Let's verify as a sanity check that this takes our chosen point to the same end result as "doing the steps one at a time":

$AB(\frac{\sqrt{3}}{2},\frac{1}{2}) = \begin{bmatrix}-\frac{\sqrt{3}}{2}&\frac{1}{2}\\ \frac{1}{2}&\frac{\sqrt{3}}{2} \end{bmatrix} \begin{bmatrix}\frac{\sqrt{3}}{2}\\ \frac{1}{2} \end{bmatrix} = \begin{bmatrix}-\frac{1}{2}\\ \frac{\sqrt{3}}{2} \end{bmatrix}$

which is exactly what we got before.

As an aside, note that:

$BA = \begin{bmatrix}0&1\\1&0 \end{bmatrix} \begin{bmatrix}\frac{1}{2}&-\frac{\sqrt{3}}{2}\\ \frac{\sqrt{3}}{2}&\frac{1}{2} \end{bmatrix} = \begin{bmatrix}\frac{\sqrt{3}}{2}&\frac{1}{2}\\ \frac{1}{2}&-\frac{\sqrt{3}}{2} \end{bmatrix}$

which is NOT the same matrix as $AB$, so we should not expect it to have the same effect. Indeed, using our same "test point", we find that:

$BA(\frac{\sqrt{3}}{2},\frac{1}{2}) = \begin{bmatrix}\frac{\sqrt{3}}{2}&\frac{1}{2}\\ \frac{1}{2}&-\frac{\sqrt{3}}{2} \end{bmatrix} \begin{bmatrix}\frac{\sqrt{3}}{2}\\ \frac{1}{2} \end{bmatrix} = \begin{bmatrix}1\\0 \end{bmatrix}$

which again agrees with our "non-matrix" analysis at the beginning of this post.

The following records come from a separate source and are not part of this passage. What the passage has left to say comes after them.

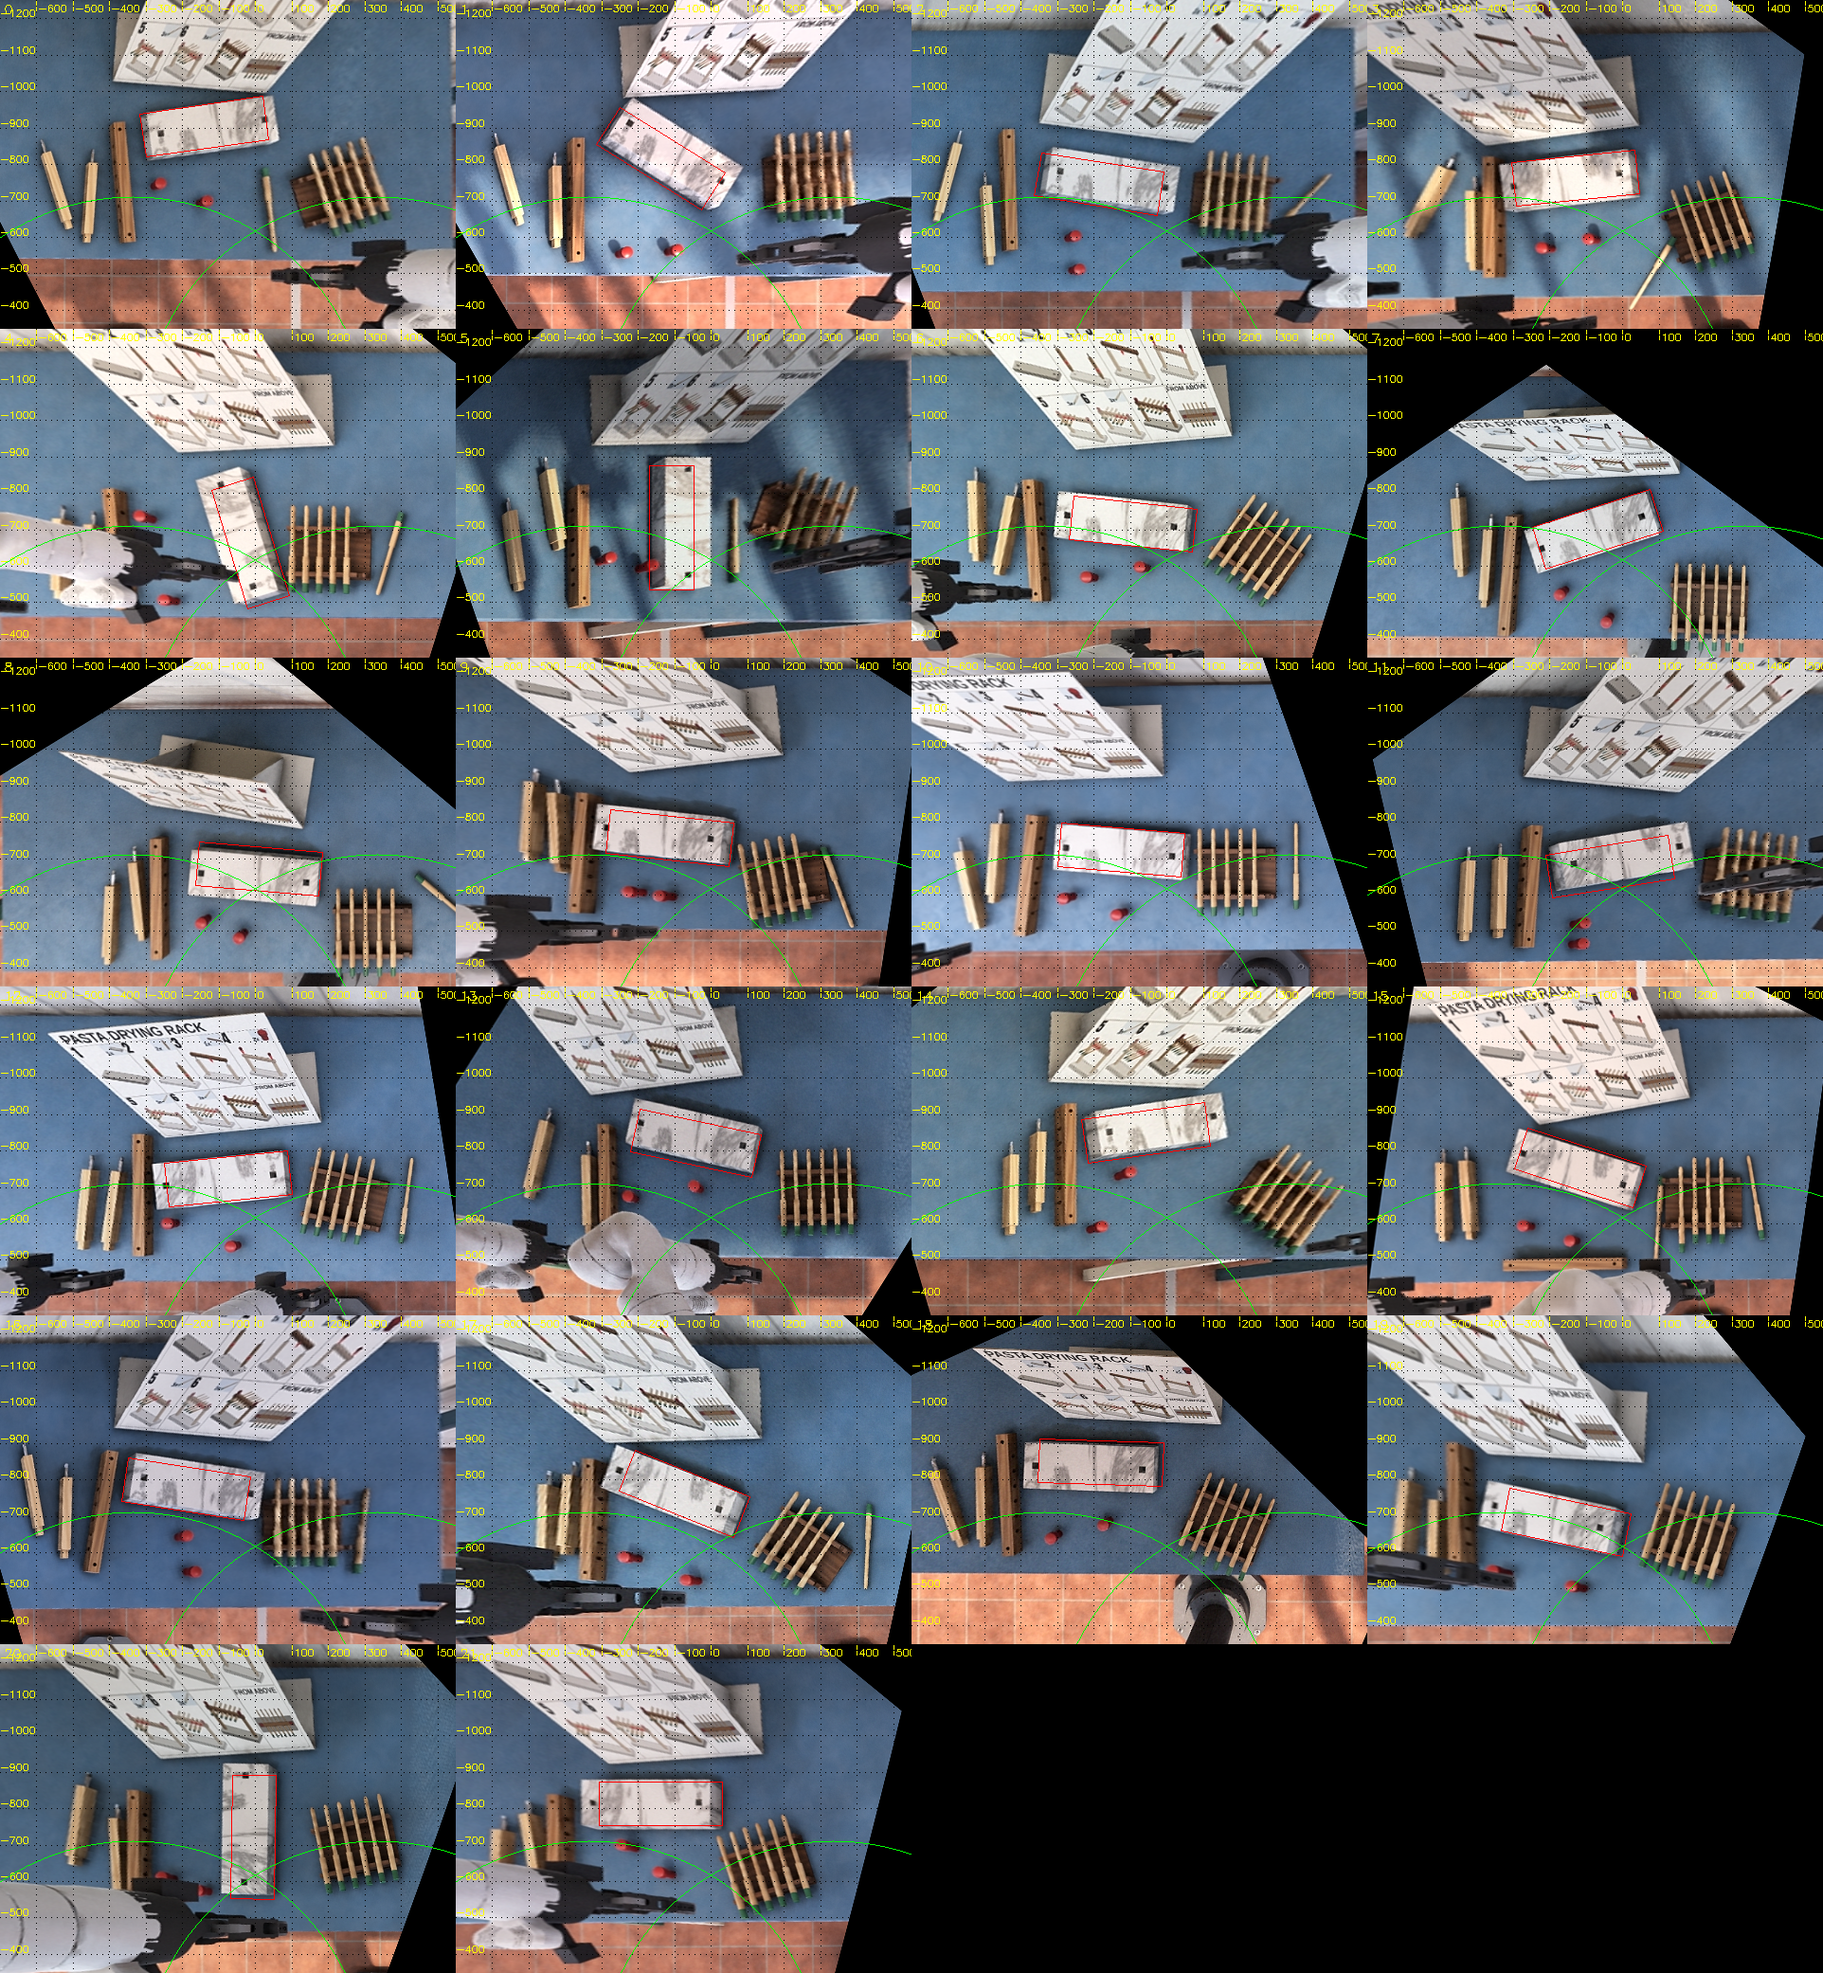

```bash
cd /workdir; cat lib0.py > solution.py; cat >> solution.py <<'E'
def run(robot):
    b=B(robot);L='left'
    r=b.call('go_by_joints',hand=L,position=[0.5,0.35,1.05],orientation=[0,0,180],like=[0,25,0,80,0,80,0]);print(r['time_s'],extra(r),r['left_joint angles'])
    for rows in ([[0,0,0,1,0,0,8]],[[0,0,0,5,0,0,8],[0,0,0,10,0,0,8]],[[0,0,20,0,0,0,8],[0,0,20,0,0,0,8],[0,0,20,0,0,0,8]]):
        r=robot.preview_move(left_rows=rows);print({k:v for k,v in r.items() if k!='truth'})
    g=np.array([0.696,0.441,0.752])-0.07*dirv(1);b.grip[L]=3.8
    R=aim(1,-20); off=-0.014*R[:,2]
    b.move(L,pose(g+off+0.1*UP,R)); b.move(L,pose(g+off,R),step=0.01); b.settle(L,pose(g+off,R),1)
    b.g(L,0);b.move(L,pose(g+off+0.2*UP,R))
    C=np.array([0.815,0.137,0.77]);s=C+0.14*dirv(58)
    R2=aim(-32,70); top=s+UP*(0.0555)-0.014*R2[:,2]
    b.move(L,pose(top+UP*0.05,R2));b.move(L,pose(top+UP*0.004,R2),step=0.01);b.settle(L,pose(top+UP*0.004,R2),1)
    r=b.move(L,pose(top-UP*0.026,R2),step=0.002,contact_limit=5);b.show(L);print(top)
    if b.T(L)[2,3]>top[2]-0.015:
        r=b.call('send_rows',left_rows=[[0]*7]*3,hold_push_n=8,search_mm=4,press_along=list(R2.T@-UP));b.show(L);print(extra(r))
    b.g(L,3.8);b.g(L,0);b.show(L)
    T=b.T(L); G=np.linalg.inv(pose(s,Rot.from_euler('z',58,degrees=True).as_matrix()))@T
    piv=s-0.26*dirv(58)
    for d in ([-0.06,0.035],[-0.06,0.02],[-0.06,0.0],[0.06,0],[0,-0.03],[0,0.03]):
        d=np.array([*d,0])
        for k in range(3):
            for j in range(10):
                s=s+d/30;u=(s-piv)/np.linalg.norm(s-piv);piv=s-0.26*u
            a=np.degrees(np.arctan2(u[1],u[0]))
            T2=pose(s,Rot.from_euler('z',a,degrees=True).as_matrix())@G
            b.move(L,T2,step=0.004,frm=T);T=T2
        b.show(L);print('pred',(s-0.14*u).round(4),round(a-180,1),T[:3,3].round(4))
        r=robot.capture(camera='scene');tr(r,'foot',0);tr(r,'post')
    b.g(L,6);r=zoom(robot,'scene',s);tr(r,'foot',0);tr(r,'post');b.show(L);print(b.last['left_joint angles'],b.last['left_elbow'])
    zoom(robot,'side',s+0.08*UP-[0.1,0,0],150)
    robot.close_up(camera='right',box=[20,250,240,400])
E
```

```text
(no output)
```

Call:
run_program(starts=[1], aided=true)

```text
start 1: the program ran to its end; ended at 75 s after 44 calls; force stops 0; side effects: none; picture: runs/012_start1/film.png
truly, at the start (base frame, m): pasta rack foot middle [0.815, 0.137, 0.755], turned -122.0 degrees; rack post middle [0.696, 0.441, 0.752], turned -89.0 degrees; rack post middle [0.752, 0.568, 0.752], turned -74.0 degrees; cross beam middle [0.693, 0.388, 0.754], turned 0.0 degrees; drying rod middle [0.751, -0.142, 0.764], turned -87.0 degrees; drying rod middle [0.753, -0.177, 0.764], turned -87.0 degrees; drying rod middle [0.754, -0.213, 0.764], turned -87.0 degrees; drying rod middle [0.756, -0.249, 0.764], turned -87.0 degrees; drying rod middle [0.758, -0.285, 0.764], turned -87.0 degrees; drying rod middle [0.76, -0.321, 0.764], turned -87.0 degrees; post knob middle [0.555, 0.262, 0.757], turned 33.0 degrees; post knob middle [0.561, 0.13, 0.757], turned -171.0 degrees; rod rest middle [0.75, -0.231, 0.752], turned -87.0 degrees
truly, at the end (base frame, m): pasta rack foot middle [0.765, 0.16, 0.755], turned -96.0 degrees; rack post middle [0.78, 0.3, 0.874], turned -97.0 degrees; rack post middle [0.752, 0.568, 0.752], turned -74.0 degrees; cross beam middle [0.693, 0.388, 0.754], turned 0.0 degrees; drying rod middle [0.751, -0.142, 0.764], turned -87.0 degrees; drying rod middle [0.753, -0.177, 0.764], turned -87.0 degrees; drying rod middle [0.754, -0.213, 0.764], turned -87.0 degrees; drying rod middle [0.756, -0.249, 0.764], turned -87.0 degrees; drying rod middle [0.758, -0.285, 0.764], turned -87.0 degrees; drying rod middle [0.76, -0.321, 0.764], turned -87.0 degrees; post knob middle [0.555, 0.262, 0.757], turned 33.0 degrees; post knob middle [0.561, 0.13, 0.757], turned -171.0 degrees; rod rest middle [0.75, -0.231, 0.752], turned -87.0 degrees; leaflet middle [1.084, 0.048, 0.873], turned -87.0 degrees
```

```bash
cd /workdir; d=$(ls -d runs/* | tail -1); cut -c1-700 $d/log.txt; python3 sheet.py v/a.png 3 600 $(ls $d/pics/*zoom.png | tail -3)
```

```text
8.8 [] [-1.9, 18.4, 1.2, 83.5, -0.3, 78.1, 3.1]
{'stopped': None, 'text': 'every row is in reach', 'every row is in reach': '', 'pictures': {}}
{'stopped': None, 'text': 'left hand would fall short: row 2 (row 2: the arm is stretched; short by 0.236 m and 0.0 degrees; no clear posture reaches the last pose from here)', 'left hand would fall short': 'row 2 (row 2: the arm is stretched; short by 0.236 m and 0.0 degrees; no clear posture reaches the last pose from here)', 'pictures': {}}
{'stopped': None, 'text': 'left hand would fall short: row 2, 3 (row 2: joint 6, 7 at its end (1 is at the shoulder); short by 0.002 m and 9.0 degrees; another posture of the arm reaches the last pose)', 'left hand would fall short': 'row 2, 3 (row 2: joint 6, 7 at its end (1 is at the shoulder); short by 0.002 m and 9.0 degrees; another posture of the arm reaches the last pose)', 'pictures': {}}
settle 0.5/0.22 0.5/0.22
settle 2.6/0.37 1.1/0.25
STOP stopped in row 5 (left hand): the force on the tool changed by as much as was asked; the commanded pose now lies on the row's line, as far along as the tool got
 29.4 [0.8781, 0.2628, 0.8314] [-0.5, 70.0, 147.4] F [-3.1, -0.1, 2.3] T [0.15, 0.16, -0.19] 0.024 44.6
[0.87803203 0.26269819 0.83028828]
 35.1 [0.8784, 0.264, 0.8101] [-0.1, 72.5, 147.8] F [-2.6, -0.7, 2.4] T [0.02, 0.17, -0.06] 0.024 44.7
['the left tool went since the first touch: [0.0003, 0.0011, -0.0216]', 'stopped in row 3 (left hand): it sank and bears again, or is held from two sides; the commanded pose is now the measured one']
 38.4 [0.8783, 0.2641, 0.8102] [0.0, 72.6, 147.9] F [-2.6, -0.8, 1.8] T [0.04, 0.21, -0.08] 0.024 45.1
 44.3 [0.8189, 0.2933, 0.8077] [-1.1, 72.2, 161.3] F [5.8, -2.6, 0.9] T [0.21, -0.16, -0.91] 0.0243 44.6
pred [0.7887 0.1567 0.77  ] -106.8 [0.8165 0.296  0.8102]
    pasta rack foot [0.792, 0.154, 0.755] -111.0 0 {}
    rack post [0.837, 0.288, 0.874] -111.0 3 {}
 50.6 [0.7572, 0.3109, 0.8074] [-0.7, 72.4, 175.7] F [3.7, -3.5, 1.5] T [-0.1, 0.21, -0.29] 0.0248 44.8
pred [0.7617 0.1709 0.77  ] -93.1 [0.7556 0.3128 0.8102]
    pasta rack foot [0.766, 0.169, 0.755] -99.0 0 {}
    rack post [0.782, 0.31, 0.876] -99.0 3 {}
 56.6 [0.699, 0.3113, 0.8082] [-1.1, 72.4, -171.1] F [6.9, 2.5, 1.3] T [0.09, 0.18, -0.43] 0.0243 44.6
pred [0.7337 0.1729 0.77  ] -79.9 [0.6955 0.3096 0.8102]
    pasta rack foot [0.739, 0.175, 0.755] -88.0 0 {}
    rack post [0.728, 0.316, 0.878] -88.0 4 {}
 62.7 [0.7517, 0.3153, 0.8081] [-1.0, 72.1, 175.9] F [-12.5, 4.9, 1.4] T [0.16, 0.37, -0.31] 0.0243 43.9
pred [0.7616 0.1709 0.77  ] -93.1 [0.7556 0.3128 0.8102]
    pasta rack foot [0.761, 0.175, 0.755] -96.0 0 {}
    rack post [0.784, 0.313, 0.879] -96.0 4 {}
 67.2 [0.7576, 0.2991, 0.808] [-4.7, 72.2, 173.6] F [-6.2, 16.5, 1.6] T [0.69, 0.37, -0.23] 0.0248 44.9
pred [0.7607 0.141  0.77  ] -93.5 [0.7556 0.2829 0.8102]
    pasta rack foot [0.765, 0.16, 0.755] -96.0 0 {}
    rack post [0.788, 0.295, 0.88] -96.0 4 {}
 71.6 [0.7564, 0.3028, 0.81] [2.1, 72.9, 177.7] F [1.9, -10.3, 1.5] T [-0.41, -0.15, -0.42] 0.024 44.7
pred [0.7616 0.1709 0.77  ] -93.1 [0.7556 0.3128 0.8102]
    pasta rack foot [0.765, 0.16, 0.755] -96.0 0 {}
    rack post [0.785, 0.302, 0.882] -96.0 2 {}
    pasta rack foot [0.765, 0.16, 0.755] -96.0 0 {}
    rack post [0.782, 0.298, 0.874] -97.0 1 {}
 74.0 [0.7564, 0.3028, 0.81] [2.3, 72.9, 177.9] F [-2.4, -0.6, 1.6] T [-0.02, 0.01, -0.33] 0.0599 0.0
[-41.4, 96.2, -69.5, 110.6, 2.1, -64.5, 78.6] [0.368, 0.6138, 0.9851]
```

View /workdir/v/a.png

Again, I want to stress that it is NOT customary to do rotations or reflections first, but rather, if you are instructed to apply $B$, then $A$, the matrix you want is going to be $AB$, not $BA$ as you might think from "reading left-to-right" (in other words, the composition of two functions $f\circ g$ is "order-reversing", we do $g$ first, not $f$).